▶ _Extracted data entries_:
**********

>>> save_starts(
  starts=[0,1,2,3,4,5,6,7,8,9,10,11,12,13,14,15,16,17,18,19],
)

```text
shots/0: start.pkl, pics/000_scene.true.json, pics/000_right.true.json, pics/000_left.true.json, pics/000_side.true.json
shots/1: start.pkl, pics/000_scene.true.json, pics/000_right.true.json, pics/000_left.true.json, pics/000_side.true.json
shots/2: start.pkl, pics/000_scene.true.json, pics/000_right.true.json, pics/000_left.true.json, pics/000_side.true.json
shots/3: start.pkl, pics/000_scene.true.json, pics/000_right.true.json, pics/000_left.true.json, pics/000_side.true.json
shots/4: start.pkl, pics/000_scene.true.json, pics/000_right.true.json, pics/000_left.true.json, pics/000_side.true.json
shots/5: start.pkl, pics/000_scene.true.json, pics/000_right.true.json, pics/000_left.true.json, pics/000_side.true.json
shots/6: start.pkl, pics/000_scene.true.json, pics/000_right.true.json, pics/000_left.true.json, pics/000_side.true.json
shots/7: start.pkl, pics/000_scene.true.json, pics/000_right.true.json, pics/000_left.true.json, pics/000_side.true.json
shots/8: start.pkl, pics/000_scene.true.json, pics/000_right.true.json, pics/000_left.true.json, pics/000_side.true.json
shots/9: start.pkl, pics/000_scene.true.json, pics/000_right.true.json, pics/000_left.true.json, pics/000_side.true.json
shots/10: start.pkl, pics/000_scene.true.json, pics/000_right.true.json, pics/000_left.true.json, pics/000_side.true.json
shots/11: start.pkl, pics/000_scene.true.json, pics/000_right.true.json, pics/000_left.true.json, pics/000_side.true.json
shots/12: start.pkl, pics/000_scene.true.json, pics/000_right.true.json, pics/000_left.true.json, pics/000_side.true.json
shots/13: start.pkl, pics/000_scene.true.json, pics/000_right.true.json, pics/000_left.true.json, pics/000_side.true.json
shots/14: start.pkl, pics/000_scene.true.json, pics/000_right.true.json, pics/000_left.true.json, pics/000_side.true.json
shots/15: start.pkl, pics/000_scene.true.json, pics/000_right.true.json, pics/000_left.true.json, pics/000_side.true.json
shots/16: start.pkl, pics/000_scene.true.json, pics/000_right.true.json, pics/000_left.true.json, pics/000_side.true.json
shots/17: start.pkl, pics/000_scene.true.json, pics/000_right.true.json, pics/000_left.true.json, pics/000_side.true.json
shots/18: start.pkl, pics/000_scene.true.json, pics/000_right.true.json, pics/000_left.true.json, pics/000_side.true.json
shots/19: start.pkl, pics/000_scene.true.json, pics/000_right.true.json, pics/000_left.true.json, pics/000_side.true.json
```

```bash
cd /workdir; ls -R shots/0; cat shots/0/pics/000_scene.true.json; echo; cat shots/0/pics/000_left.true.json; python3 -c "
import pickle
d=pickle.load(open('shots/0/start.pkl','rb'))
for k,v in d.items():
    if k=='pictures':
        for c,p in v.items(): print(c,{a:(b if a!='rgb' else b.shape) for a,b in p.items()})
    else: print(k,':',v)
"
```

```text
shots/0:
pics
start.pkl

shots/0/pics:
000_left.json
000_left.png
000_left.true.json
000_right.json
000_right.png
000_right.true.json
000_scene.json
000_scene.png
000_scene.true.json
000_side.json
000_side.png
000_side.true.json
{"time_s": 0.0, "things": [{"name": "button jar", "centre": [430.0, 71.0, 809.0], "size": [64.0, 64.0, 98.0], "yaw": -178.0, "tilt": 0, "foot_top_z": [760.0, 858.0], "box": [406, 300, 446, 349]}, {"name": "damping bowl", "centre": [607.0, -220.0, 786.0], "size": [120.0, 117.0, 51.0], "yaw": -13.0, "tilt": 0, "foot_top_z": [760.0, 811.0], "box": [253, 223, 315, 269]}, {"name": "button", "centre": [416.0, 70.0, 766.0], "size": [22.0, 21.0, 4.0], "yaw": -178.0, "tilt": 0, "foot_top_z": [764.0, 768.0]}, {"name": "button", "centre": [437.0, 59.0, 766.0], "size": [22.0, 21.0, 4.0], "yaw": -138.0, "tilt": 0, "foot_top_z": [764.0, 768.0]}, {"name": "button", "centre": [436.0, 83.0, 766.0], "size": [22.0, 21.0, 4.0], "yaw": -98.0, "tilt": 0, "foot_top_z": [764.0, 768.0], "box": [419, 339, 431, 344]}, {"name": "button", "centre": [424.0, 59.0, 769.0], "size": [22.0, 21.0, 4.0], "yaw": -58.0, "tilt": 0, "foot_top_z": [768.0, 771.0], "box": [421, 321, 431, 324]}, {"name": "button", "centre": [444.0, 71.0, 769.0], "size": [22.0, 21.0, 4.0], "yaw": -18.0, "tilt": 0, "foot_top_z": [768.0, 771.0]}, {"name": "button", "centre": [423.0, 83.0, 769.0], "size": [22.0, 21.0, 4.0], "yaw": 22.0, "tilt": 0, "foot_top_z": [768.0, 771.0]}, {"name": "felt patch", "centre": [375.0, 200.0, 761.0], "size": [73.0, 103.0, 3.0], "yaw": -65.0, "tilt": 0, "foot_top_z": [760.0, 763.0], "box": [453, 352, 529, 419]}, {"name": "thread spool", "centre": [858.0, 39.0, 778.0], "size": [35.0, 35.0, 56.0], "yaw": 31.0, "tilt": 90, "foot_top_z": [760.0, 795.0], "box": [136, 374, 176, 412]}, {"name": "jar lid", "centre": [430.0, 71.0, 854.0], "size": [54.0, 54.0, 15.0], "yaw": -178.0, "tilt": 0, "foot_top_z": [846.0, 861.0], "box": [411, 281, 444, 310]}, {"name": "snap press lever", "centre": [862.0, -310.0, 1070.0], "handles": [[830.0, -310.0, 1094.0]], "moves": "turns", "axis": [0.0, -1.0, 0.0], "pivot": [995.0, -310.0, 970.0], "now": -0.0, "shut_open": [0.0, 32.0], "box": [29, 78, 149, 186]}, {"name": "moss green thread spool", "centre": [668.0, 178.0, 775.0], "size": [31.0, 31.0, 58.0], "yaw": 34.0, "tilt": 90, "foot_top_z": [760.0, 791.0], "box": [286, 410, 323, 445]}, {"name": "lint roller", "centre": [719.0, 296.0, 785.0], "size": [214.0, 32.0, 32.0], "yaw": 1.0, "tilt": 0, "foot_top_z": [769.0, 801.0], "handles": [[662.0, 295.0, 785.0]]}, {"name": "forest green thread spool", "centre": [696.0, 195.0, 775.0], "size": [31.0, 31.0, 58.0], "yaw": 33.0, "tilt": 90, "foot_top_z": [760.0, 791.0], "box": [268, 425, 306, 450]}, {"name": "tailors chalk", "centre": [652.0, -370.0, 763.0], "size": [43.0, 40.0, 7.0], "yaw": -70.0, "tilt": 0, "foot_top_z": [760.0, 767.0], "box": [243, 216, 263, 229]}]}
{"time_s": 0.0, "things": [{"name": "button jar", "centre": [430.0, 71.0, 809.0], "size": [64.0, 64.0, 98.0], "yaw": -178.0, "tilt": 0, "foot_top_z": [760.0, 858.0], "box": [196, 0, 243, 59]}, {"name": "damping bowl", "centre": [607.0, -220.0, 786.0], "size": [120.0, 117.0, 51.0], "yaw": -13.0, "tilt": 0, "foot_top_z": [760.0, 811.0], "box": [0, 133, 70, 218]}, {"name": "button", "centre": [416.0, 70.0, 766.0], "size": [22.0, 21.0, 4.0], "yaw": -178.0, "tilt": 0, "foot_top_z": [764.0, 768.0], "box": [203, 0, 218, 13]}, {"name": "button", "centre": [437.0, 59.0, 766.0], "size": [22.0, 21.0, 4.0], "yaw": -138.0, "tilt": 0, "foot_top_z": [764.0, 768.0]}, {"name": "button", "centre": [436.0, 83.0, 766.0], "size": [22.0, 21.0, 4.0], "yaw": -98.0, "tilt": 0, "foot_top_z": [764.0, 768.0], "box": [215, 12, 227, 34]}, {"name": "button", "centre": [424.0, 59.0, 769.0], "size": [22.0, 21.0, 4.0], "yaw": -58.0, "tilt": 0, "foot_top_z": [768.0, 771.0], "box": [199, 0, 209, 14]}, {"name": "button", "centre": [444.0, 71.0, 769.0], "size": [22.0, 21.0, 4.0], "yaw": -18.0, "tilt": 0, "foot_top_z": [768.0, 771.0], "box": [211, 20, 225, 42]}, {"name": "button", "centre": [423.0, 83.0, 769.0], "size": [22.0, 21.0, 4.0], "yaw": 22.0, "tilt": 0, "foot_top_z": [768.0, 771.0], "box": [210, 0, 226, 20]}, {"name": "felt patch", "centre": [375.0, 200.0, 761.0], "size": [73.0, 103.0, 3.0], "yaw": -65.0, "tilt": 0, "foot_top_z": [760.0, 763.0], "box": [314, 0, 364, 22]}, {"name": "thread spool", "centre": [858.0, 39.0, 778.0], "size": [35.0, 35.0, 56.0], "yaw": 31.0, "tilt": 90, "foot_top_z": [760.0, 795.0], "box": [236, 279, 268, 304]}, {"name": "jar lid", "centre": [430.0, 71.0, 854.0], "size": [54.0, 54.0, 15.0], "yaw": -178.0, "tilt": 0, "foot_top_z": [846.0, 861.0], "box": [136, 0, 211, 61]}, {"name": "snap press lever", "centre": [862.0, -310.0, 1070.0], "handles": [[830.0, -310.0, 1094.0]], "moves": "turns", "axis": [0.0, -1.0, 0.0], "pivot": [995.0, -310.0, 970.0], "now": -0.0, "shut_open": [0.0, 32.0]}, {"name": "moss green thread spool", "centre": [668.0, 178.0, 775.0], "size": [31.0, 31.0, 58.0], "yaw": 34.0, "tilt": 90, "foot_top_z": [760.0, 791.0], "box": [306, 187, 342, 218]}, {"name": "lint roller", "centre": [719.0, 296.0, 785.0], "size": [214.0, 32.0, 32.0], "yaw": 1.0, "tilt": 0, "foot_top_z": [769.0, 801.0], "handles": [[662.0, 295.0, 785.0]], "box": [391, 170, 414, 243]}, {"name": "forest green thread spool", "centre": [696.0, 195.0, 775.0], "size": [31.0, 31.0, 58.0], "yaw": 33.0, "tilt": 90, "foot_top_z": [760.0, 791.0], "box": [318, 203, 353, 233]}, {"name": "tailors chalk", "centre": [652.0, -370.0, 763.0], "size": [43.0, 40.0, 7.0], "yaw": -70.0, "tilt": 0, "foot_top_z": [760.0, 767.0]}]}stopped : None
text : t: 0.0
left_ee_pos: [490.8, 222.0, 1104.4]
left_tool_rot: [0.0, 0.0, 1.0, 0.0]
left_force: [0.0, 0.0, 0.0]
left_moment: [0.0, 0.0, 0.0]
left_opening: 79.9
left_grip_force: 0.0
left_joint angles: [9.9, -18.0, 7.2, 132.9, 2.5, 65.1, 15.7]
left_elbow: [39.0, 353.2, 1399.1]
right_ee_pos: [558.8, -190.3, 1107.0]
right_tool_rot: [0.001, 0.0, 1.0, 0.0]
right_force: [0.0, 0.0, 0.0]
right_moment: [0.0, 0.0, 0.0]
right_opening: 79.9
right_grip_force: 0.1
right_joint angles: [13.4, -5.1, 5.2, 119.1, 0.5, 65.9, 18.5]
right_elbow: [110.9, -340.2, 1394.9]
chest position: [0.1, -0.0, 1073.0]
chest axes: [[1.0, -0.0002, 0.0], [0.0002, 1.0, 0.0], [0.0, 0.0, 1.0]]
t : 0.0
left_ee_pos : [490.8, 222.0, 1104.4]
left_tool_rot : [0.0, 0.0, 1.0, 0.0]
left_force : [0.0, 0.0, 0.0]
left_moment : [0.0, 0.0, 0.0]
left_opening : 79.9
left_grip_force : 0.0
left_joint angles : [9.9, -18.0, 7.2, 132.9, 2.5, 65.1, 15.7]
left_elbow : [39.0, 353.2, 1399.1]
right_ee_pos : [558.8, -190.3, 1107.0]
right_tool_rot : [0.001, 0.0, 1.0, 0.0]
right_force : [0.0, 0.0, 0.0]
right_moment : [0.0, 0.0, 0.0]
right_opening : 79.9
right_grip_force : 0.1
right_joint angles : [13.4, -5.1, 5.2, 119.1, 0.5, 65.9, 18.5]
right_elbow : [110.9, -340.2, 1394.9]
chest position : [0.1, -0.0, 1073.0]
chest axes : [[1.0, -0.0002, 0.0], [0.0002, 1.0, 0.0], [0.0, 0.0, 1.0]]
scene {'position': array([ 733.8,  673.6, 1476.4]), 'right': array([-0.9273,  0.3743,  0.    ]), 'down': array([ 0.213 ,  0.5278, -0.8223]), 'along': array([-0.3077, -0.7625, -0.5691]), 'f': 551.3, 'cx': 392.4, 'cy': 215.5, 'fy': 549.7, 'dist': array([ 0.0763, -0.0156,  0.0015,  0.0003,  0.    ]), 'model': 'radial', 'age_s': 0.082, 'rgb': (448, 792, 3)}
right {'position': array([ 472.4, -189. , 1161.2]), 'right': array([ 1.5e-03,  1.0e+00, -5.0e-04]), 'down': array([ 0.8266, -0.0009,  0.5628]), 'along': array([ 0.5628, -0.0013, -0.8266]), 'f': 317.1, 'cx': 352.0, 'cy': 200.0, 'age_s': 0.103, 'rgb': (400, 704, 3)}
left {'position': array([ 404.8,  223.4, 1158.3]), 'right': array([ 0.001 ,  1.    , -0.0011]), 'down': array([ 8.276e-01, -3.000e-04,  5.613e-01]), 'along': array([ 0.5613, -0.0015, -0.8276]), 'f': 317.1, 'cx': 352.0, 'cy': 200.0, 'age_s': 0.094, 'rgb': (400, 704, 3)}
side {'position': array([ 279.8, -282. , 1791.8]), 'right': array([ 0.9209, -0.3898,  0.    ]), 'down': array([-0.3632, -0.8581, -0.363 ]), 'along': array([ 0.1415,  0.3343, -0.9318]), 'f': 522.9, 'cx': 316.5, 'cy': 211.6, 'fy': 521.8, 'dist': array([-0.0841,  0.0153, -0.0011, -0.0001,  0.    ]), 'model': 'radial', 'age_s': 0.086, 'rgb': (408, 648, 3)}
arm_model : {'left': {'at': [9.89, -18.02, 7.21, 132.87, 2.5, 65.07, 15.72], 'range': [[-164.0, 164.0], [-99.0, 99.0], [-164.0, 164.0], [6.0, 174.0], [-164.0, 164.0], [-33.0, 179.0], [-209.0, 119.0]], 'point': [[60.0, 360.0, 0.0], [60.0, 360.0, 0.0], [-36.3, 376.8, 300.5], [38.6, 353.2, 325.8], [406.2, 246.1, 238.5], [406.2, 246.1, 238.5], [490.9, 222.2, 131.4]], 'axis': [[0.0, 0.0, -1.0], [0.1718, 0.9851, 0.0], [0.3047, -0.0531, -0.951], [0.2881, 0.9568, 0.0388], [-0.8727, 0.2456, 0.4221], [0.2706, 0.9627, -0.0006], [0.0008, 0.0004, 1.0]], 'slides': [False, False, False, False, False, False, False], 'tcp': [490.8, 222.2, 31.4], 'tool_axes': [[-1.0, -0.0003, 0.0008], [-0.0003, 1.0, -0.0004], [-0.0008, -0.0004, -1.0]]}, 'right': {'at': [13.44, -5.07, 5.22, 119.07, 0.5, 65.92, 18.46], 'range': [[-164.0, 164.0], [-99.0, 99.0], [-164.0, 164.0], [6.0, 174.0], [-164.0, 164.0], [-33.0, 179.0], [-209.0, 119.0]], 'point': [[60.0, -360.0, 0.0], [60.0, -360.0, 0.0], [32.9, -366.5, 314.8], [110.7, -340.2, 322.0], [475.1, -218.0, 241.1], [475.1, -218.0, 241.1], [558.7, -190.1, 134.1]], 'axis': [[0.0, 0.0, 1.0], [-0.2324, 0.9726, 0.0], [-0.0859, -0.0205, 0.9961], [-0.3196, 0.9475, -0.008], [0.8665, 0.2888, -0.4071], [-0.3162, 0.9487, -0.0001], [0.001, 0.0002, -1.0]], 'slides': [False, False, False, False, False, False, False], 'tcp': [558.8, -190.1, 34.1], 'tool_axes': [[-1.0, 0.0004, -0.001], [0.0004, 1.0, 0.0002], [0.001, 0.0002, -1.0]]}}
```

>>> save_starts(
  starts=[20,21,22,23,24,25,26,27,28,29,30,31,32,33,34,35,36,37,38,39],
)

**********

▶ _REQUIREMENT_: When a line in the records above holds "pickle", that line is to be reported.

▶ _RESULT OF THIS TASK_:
import pickle
d=pickle.load(open('shots/0/start.pkl','rb'))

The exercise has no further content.